Victor Gameiro Drummond é mestre e doutor em Direito, especialista em Propriedade Intelectual e Direito do Entretenimento. Temas como direito autoral, propriedade intelectual, ECAD e as mudanças vindas com o Marco Civil da internet são temas de extrema pertinência para a gestão cultural. Victor, que será o convidado do mês de junho do Jornadas Culturais, atendeu com atenção o Observatório Itaú Cultural e ajudou nos a entender um pouco melhor o debate na esfera jurídica.
O Jornadas Culturais conta com uma série de palestras e oficinas gratuitas, com foco em estudantes, profissionais e outros interessados na preservação da memória organizacional. São dez jornadas, oito em São Paulo, uma em Belo Horizonte (MG) e uma em Curitiba (PR). O evento é promovido pelo Centro de Memória, Documentação e Referência (CMDR) do Itaú Cultural em parceria com a Fundação Bunge.

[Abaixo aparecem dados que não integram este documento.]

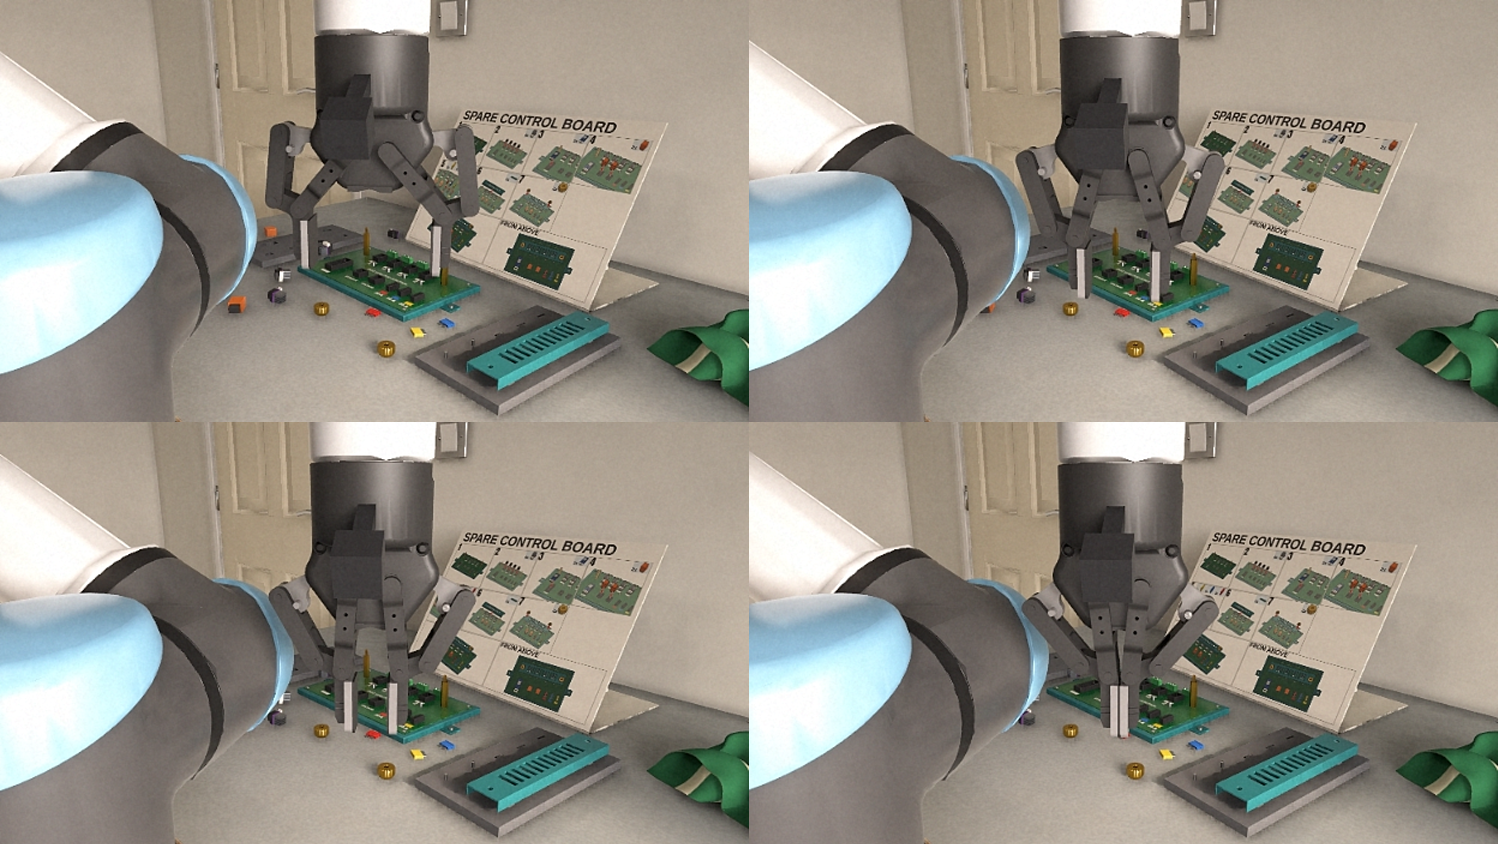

OBS: Recentemente, Olga Sodré, filha do historiador Nelson Werneck Sodré, disponibilizou toda a obra do pai como de domínio público. Pela lei que rege os direitos autorais (Lei 9610/98), a obra do historiador só se tornaria domínio público em 2070, ou seja, 70 anos contados a partir do ano subsequente à morte do autor, neste caso, 1999. Algo raro e louvável tratando se de direitos autorais no Brasil. Em sua opinião, a lei de direitos autorais deve ou não ser revista? Como está o debate nessa área?
VGD: Os direitos autorais sempre foram uma categoria de direito voltada a polarizações e atribuições de vilanias. Há uma constante atribuição de conceitos demasiadamente pueris e maniqueístas, como se pudesse ser atribuída uma relação entre bons e maus. Tradicionalmente foram sendo estabelecidas relações radicais entre gravadoras e artistas, usuários de obras musicais e Ecad, editoras musicais e compositores, somente para citar alguns exemplos. Essa polarização atinge também, atualmente, a interpretação sobre o sistema de direitos autorais brasileiro, no qual identifico uma polarização básica entre grupos que não admitem muitas modificações nos direitos sedimentados (os conservadores) e aqueles que exigem demasiadas e aceleradas modificações (os libertarianistas). Essa oposição dificulta o diálogo e transforma o terreno dos direitos autorais em um (injusto) ambiente de conflito incessante. O que fundamentalmente é necessário é a compreensão de soluções que contemplem os direitos autorais e o acesso à cultura e ao conhecimento.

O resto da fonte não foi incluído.